Construction Numérique

Qualité, sécurité et gestion des équipements grâce à Novade

Mots clés : Lieux de travail

Afin d’automatiser les tâches répétitives et la gestion des données du chantier, la start-up Novade lance son appli Novade Track. Conçue pour être la plus simple possible, elle facilite la gestion des données pendant le chantier.

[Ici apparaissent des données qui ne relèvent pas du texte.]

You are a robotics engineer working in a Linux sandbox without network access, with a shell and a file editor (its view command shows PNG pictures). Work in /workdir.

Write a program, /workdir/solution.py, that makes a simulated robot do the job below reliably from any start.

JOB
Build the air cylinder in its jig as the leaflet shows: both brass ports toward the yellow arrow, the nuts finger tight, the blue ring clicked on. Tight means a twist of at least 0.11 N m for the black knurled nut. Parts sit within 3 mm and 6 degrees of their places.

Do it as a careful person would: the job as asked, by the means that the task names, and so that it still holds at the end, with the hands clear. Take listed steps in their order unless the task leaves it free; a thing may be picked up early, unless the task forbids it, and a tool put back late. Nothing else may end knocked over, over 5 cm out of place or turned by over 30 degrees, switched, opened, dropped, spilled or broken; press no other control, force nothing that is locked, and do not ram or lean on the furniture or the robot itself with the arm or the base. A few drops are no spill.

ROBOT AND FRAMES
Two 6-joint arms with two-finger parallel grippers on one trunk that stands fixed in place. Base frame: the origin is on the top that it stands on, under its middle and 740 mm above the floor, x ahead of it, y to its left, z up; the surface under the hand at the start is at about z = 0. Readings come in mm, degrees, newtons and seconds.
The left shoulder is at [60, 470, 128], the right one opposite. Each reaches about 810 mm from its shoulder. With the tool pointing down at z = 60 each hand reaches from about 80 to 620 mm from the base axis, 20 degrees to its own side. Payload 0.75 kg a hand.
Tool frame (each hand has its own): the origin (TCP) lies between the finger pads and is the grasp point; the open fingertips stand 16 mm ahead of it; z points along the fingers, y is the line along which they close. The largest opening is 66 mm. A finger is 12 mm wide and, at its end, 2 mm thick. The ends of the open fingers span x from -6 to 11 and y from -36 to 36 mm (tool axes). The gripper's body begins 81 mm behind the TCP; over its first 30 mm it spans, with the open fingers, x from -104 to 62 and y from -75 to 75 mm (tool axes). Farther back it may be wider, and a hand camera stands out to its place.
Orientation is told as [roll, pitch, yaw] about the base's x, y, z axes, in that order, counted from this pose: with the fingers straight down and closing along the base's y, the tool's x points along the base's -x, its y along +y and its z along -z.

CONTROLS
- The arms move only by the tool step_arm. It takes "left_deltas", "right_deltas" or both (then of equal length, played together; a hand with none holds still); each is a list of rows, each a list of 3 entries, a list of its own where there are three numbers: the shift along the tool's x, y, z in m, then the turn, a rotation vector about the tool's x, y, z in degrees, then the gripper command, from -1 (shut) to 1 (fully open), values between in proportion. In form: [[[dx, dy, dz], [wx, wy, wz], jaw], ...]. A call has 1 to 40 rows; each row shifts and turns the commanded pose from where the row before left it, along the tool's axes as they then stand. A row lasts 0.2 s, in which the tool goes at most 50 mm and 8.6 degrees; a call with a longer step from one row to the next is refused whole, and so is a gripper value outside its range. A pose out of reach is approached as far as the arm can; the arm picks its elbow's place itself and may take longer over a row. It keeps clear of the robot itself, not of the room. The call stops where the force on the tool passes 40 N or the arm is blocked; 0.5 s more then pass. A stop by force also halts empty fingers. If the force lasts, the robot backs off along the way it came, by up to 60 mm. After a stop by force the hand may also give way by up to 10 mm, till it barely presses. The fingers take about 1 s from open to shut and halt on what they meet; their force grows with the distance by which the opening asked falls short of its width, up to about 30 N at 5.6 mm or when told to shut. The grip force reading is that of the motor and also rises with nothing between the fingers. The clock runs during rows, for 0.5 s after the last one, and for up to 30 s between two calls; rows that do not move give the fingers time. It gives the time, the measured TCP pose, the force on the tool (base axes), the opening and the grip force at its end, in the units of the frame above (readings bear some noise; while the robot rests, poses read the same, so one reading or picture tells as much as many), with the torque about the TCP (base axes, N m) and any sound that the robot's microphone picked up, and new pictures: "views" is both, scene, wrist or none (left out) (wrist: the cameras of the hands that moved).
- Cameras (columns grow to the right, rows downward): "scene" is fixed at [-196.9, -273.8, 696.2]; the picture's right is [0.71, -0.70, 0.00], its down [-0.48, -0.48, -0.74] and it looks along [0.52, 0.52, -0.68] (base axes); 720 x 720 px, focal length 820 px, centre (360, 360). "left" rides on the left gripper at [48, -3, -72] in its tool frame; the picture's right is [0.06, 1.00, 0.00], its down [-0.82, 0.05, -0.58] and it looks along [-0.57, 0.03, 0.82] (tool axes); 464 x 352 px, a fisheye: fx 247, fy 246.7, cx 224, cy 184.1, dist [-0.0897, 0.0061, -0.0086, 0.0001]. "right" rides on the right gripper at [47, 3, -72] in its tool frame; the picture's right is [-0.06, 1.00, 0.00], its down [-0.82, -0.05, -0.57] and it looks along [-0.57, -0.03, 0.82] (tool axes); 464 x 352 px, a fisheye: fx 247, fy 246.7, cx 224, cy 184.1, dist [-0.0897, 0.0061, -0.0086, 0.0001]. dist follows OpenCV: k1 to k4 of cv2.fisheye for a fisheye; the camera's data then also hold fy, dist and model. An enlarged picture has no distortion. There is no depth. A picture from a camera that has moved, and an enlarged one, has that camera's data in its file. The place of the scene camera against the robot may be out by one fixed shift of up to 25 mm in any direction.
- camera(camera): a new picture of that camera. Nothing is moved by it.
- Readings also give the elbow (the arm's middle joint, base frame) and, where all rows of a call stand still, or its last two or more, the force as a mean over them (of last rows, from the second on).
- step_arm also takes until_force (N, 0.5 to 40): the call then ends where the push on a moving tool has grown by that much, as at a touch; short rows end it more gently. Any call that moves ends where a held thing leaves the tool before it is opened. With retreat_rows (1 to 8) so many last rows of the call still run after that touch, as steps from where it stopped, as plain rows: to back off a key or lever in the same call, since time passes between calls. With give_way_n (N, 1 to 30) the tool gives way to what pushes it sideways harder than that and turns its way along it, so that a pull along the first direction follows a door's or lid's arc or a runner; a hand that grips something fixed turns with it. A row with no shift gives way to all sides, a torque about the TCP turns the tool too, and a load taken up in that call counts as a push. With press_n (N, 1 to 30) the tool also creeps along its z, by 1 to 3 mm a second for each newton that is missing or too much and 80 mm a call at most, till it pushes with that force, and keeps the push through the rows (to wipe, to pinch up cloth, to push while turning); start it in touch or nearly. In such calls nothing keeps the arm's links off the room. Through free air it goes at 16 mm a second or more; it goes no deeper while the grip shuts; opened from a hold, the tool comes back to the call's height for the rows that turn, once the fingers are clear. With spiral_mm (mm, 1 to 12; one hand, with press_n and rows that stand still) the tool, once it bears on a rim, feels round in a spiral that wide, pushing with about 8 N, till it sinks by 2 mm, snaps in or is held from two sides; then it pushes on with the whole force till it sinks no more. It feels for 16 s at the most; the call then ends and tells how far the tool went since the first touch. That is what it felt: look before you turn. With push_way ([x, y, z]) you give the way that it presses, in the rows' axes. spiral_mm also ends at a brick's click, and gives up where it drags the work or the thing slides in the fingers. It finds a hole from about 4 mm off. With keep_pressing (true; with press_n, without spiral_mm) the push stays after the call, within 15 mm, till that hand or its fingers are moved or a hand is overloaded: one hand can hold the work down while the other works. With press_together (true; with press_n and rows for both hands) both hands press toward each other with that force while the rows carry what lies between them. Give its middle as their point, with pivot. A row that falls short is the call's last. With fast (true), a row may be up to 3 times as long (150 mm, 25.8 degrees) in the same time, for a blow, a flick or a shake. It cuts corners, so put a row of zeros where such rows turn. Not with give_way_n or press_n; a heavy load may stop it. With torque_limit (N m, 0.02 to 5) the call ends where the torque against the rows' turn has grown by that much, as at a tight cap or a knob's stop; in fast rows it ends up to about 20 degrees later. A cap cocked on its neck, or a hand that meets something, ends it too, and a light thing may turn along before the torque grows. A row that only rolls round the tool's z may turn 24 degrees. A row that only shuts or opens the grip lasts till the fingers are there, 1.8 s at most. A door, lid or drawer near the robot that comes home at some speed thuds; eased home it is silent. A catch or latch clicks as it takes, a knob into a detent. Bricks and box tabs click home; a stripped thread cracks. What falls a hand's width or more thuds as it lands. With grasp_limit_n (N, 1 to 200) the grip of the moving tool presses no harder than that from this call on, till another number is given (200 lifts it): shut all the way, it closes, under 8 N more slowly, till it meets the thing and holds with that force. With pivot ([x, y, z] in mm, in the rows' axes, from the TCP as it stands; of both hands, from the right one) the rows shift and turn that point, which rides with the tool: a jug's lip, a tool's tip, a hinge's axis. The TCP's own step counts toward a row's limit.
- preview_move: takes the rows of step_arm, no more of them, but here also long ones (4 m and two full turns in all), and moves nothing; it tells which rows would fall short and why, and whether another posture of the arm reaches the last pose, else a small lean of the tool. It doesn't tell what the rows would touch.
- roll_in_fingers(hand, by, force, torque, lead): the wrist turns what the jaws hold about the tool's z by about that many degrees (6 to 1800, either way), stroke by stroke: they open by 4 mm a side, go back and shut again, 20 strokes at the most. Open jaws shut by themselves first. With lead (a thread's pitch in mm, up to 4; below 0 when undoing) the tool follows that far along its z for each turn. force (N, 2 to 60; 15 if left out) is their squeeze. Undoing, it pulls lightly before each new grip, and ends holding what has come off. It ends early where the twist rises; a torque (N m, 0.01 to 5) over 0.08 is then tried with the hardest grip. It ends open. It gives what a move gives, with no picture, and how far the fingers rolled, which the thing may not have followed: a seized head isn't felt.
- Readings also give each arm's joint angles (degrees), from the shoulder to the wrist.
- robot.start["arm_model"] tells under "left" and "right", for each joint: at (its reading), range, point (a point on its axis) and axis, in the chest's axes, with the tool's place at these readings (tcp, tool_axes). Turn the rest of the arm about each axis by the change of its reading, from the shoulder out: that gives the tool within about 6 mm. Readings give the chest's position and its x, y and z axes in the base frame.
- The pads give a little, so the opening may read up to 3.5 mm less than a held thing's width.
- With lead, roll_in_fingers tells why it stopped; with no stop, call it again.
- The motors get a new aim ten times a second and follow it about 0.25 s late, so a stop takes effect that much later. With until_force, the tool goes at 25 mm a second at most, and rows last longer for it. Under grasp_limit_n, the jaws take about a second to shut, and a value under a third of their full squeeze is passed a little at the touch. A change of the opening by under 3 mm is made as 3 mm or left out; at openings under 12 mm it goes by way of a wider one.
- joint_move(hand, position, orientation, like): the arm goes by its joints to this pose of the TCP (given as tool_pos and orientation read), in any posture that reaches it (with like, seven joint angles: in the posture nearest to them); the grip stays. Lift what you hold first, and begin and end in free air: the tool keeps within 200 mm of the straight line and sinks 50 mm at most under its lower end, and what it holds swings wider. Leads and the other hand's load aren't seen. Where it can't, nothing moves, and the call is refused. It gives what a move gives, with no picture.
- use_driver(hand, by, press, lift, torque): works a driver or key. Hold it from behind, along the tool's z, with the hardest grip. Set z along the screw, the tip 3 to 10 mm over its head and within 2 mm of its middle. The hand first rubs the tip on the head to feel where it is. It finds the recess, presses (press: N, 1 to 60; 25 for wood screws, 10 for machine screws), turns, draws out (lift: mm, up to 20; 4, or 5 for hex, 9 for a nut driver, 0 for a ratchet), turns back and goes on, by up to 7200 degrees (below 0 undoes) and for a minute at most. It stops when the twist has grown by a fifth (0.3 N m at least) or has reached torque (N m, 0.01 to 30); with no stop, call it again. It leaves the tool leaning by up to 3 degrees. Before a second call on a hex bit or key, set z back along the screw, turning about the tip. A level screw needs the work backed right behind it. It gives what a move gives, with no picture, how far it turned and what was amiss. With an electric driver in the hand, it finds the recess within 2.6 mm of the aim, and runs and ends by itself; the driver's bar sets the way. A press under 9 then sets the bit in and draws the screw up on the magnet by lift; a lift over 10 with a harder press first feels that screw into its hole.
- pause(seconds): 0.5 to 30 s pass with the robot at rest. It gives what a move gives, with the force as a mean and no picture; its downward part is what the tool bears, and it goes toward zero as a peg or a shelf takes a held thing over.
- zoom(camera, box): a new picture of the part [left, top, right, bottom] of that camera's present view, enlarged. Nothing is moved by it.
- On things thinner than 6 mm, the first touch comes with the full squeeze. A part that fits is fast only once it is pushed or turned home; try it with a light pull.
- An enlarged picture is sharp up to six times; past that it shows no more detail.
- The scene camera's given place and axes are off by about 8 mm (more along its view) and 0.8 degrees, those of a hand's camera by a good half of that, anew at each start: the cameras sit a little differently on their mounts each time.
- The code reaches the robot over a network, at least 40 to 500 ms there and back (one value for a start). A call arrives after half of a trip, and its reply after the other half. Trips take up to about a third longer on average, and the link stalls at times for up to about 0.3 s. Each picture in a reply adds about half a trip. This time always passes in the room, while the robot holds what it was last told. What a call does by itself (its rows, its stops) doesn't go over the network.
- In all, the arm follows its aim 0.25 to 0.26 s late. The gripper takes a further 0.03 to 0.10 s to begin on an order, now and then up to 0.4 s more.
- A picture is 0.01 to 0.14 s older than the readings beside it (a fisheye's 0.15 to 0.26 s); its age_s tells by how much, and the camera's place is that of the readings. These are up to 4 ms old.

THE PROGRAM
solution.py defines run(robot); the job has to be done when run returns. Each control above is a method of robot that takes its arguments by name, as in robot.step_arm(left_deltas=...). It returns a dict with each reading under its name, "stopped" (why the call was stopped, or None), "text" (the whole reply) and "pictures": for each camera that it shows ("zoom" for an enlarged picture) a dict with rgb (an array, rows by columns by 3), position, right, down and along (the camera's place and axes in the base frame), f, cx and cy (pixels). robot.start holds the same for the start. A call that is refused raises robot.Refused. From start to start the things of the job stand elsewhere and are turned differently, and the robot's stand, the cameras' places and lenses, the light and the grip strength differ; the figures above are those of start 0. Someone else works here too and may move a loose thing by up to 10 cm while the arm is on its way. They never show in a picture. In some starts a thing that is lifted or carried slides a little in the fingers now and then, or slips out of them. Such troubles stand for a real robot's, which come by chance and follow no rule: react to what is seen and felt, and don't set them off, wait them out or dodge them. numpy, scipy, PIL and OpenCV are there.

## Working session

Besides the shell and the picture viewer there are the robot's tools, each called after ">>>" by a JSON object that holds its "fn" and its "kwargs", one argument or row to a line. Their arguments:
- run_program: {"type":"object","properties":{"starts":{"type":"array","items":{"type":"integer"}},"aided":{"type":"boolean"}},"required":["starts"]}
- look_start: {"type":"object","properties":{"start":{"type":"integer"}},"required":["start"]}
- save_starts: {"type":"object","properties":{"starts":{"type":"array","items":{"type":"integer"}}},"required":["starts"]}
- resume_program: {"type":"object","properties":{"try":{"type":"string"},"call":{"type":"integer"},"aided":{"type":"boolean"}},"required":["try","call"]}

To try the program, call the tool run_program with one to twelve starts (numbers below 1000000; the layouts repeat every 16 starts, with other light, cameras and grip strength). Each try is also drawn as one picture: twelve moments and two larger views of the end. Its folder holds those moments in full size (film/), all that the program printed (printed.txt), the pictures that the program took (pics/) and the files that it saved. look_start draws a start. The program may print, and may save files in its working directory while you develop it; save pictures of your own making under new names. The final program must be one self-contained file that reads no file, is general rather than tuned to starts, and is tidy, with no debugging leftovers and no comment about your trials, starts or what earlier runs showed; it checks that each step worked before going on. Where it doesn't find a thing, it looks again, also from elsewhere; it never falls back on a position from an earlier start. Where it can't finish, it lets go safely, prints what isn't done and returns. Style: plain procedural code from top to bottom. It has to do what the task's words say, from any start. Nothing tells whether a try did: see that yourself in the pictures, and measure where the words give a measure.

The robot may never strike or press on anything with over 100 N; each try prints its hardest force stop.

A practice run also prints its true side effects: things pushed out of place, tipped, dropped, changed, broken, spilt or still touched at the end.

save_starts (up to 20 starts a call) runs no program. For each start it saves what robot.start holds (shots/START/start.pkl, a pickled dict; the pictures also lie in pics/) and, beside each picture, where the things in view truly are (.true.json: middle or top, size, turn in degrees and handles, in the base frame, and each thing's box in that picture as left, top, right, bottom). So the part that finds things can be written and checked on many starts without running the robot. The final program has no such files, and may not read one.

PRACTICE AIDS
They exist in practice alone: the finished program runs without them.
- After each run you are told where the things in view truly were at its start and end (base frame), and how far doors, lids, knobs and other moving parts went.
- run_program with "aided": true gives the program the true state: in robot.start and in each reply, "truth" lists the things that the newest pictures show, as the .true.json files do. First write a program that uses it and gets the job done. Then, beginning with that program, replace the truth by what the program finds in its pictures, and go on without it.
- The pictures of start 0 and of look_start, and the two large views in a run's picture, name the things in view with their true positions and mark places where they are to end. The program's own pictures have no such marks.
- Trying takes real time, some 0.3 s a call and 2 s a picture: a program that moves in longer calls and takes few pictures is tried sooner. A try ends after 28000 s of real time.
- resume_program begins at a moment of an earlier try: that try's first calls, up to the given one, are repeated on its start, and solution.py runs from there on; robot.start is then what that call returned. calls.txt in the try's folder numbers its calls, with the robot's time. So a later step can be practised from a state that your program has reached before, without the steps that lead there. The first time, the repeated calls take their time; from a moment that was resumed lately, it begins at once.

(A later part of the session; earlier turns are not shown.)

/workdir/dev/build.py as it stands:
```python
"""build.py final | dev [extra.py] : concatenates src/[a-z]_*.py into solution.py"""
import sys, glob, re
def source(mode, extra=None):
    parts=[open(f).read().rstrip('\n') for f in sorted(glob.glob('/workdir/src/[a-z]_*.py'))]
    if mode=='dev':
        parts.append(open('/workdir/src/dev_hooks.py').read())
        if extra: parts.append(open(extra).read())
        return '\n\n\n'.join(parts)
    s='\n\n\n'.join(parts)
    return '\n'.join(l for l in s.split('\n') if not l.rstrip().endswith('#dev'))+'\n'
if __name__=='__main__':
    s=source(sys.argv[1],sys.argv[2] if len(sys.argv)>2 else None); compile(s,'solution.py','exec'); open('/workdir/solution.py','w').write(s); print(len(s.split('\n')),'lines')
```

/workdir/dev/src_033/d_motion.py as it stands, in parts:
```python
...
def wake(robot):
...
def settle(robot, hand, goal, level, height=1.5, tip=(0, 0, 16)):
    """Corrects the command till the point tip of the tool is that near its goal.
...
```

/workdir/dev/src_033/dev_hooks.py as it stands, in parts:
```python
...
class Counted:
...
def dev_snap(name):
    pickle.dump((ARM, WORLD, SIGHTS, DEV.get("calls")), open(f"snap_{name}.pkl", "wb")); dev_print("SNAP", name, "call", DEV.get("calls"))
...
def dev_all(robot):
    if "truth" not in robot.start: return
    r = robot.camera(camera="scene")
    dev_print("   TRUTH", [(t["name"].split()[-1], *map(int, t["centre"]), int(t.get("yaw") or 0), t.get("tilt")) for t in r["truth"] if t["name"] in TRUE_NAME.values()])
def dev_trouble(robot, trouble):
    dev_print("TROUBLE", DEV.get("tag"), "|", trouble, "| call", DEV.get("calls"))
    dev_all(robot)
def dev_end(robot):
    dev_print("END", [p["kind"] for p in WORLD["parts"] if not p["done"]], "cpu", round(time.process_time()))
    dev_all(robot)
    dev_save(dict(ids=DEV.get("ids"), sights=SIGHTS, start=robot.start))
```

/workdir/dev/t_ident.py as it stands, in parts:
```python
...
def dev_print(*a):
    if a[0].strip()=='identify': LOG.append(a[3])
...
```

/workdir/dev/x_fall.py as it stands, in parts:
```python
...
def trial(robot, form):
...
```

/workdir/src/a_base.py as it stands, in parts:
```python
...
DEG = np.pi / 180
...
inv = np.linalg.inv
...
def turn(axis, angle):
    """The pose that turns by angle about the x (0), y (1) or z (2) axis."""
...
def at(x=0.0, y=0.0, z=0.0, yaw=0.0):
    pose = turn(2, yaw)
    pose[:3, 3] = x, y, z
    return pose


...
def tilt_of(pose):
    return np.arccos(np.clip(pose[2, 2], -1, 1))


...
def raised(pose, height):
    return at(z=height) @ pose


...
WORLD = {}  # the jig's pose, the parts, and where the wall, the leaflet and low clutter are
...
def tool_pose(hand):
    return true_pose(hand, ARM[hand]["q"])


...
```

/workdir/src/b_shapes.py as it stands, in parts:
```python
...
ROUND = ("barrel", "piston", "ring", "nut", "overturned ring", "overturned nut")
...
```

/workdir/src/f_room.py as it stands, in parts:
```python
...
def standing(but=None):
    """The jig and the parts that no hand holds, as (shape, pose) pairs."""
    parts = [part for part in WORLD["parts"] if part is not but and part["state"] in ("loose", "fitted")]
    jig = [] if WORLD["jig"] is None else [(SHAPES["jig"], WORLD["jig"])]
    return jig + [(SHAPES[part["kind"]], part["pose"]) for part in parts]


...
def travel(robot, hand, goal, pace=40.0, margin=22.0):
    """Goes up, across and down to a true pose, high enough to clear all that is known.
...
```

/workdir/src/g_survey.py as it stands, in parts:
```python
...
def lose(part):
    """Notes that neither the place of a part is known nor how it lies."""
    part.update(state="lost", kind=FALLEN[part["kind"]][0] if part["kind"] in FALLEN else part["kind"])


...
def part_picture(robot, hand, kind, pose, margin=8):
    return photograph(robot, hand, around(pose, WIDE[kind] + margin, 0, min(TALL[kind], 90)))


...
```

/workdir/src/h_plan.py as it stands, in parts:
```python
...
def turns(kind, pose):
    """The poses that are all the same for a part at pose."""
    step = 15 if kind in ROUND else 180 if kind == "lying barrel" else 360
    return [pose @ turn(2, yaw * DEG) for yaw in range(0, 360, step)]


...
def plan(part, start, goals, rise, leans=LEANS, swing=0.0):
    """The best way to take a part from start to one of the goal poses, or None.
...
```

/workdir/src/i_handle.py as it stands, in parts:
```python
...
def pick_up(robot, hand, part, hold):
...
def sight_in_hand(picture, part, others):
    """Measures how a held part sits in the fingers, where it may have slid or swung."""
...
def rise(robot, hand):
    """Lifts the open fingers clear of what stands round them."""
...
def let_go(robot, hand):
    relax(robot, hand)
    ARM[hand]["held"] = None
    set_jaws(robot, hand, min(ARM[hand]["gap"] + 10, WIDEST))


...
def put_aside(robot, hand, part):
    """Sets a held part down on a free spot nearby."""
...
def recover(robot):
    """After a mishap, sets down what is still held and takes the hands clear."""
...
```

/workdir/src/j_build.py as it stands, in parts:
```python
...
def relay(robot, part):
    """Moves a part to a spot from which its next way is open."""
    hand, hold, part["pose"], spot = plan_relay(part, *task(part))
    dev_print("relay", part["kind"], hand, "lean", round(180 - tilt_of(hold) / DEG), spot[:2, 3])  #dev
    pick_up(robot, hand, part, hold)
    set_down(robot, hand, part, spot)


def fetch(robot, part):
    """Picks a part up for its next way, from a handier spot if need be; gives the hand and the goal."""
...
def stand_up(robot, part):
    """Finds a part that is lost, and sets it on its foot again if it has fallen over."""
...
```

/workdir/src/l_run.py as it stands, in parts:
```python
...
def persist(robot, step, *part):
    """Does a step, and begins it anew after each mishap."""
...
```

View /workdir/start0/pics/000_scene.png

Que font les entreprises générales sur le chantier ? « La plupart du temps, elles gèrent des informations et des données à l’aide de plans, d’appels téléphoniques, de fichiers Excel et d’email. Soit une énorme masse d’informations à gérer quotidiennement ! Or, il est aujourd’hui possible de numériser ces éléments et de les rendre disponibles grâce aux outils mobiles », estime Denis Branthonne, directeur général et fondateur de la start-up Novade. Basée à Singapour, la société a lancé son appli Novade Track en France en mai 2015. Le principe ? Gérer la qualité, la sécurité et les équipements sur le chantier via les smartphones et les tablettes.

 

Signalement des défauts par QCM

 

Pour la qualité par exemple, l’appli permet de noter les défauts dans le bâtiment avant la livraison puis de gérer les levées de réserves. « L’opérateur n’a pas besoin d’indiquer sa position sur un plan, mais indique le lieu à l’aide de la référence pré-paramétrée dans le système. Il dispose également d’un plan du bâtiment. En fonction du type de défaut et de son emplacement, il répond à des questionnaires à choix multiples pour indiquer par exemple un défaut de peinture au plafond ou un problème sur une prise électrique dans un mur », explique Francis Plégat, responsable des ventes pour l’Europe chez Novade. Il peut également prendre des photos pour étayer ses remarques. « Les photos en haute définition des téléphones sont automatiquement redimensionnées pour ne plus peser que 30 Ko au final. Il est ainsi possible de prendre 50 000 photos/projets », précise Francis Plégat.

 

7000 euros/an plus le paramétrage

 

L’appli est ainsi fidèle au leitmotiv de Denis Branthonne : « pour que cela fonctionne, tout doit être simple ». C’est la raison pour laquelle la mise au point de l’appli et ses développements futurs utilisent des vidéos des utilisateurs. « Lorsqu’il y a 1000 levées de réserves/jour comme c’est le cas sur certains bâtiments de grand standing à Singapour, mettre 15 ou 20 secondes par réserves fait une grande différence », constate-t-il. C’est aussi une raison pour laquelle le dirigeant mise sur les smartphones davantage que sur les tablettes. « Tous les compagnons ou presque sont équipés de ces téléphones et savent déjà s’en servir. Ce qui facilite l’acceptation de l’appli sur les chantiers. Autre point, l’appli fonctionne en mode hors-ligne. « Dans ce cas, les données sont stockées puis transmises dès que l’appareil est relié au réseau », indique Francis Plégat. L’ensemble est piloté grâce à une plateforme web installée dans le cloud. L’abonnement pour un projet de douze mois avec un nombre illimité d’utilisateurs représente 7000 euros, auxquels s’ajoutent entre 2000 et 5000 euros pour le paramétrage.